Макклей устремил взгляд наверх. Высоко над головой, на фоне медленно перемешавшихся пластов кучевых облаков парили и извивались мотыльки. Выходило, что «файрберд» стоял здесь давно, очень давно. Ему хотелось забыть об этом, сделать так, чтобы мысль эта улетучилась сама собой.
Захотелось вернуться в машину, запереться, лечь и забыть обо всем, от всего отключиться. Как хотелось ему уснуть и проснуться, но уже в Лос-Анджелесе.
Но он не мог. Макклей обошел «файрберд» и скользнул взглядом по ряду остальных машин. Чуть поколебавшись, он двинулся вдоль них.
«Ле сэйбр». «Коугар». «Шеви-фургон». «Корвер». «Форд». «Мустанг». И все покрыты толстым слоем пыли. Он остановился у «Мустанга». Когда-то — интересно, когда именно? — машина эта была ярко-красной, можно сказать, ослепительно-красной; наверное, мальчишке какому-нибудь принадлежала. Но теперь его лобовое стекло стало матовым; корпус был покрыт слоем пыли и грязи странного, специфического оттенка, цвет которого он никак не мог определить.
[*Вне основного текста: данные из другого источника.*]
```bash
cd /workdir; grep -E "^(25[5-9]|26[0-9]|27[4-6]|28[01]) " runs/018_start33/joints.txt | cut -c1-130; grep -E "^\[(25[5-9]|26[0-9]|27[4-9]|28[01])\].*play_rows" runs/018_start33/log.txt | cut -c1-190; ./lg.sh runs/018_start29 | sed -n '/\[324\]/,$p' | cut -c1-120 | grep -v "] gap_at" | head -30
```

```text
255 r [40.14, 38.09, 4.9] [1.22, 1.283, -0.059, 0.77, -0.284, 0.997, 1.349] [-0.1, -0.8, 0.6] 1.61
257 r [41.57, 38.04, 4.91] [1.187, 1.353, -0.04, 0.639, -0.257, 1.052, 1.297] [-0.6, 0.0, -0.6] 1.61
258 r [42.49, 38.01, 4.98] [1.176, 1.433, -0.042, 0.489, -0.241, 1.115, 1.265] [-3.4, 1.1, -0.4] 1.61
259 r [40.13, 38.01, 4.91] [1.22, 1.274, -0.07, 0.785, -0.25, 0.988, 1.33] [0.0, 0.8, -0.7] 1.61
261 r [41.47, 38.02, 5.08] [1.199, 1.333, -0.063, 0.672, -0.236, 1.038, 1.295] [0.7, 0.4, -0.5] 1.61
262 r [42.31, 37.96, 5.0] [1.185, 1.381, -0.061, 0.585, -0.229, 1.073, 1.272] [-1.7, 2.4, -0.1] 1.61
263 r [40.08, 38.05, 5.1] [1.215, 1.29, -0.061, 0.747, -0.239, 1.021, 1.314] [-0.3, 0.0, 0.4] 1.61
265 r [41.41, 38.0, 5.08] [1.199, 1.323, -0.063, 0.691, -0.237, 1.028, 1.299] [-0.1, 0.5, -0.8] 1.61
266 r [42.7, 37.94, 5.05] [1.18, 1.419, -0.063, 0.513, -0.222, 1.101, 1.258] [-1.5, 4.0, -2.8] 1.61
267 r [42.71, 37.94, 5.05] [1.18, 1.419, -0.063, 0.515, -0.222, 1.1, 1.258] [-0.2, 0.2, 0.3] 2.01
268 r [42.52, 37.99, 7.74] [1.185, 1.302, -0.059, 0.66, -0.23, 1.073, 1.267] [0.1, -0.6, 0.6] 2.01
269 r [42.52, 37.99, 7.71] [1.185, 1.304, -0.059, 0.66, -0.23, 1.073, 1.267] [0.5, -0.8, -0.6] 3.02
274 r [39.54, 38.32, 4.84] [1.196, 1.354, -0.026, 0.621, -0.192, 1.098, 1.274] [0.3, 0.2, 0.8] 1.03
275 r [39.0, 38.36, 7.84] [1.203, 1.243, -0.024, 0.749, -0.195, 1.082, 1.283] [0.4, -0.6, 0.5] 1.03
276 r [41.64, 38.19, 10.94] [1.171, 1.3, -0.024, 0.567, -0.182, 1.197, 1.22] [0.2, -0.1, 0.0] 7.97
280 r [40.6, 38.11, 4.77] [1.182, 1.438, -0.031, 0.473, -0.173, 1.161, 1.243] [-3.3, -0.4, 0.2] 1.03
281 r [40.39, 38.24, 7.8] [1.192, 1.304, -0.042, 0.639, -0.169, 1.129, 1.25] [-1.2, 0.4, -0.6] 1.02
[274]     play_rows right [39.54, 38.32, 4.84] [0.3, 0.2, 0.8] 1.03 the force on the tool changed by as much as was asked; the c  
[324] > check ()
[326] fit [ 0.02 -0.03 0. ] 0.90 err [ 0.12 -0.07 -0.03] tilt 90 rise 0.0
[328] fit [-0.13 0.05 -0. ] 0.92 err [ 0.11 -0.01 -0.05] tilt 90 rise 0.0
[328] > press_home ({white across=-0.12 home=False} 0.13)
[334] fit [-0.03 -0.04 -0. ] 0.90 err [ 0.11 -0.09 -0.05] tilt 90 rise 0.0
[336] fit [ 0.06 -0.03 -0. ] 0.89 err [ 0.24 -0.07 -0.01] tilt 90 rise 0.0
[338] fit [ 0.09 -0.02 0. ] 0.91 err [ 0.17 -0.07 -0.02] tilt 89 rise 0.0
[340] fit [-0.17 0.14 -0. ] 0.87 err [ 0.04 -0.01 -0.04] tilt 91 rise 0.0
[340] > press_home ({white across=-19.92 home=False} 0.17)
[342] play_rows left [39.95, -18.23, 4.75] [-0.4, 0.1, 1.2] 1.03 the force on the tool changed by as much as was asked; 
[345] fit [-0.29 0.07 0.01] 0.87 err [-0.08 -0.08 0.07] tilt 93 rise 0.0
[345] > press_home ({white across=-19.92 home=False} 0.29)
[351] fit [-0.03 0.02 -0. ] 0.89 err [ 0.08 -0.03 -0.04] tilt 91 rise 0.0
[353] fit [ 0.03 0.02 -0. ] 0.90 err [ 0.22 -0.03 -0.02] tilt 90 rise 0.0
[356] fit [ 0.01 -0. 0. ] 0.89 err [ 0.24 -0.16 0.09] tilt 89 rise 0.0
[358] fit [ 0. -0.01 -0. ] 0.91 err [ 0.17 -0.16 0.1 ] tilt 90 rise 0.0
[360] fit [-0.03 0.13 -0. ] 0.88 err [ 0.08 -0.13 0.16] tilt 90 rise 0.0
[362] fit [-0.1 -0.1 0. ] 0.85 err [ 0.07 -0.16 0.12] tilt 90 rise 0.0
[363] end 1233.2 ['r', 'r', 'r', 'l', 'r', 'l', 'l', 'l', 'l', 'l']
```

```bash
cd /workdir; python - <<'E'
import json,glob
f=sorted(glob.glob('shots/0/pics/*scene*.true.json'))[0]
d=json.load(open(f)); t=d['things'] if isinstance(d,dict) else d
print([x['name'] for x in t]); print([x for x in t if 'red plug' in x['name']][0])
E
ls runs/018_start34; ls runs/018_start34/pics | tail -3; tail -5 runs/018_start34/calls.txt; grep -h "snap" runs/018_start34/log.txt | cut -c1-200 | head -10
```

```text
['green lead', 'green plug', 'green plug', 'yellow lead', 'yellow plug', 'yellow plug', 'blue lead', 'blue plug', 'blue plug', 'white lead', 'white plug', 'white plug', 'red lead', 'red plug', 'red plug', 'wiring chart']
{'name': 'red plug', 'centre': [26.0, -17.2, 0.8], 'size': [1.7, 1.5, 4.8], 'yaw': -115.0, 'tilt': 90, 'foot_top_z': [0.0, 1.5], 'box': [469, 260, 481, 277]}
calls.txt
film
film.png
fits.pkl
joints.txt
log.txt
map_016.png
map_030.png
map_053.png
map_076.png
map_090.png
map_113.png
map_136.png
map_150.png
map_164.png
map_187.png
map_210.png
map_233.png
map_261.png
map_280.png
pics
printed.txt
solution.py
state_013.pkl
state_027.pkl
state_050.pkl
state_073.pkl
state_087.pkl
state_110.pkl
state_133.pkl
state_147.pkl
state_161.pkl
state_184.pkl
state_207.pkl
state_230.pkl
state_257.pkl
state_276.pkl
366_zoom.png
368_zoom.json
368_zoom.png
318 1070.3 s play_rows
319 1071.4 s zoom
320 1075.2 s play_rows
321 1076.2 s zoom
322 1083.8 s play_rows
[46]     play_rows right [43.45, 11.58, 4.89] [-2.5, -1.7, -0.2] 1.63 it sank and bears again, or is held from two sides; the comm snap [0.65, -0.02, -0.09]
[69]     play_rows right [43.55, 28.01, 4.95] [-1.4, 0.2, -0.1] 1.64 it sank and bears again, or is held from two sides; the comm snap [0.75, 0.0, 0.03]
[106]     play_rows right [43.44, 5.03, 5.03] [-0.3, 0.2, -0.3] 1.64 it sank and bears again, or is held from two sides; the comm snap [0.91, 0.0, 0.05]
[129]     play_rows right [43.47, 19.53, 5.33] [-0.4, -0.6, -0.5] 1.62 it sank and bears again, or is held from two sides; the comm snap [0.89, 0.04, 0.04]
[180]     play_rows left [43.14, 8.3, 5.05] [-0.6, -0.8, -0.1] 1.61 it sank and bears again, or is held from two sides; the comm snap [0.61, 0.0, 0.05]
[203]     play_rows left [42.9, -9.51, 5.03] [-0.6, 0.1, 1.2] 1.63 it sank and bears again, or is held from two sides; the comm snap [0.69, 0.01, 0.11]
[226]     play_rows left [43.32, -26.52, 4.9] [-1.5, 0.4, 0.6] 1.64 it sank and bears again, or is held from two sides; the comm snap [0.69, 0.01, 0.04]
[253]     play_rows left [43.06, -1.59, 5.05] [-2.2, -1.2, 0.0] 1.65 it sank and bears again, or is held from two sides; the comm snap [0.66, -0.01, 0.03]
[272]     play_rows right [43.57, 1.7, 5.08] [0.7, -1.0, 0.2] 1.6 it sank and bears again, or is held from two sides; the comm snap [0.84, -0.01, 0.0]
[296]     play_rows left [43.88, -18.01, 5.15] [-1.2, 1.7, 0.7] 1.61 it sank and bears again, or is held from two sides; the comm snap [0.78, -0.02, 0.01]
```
Чувствуя себя кем-то вроде извращенца, который бродит по кинотеатру для автомобилистов, Макклей наклонился и прильнул к стеклу машины со стороны водителя.
На переднем сиденье смутно маячили два крупных объекта.
Он поднял руку. Подожди-ка… А что, если эти двое сейчас сидят и также разглядывают его, но уже со своей стороны стекла? Он постарался выбросить эту мысль из головы. Потом тремя пальцами протер небольшую брешь в плотно спекшейся коросте на стекле и почти прильнул к нему.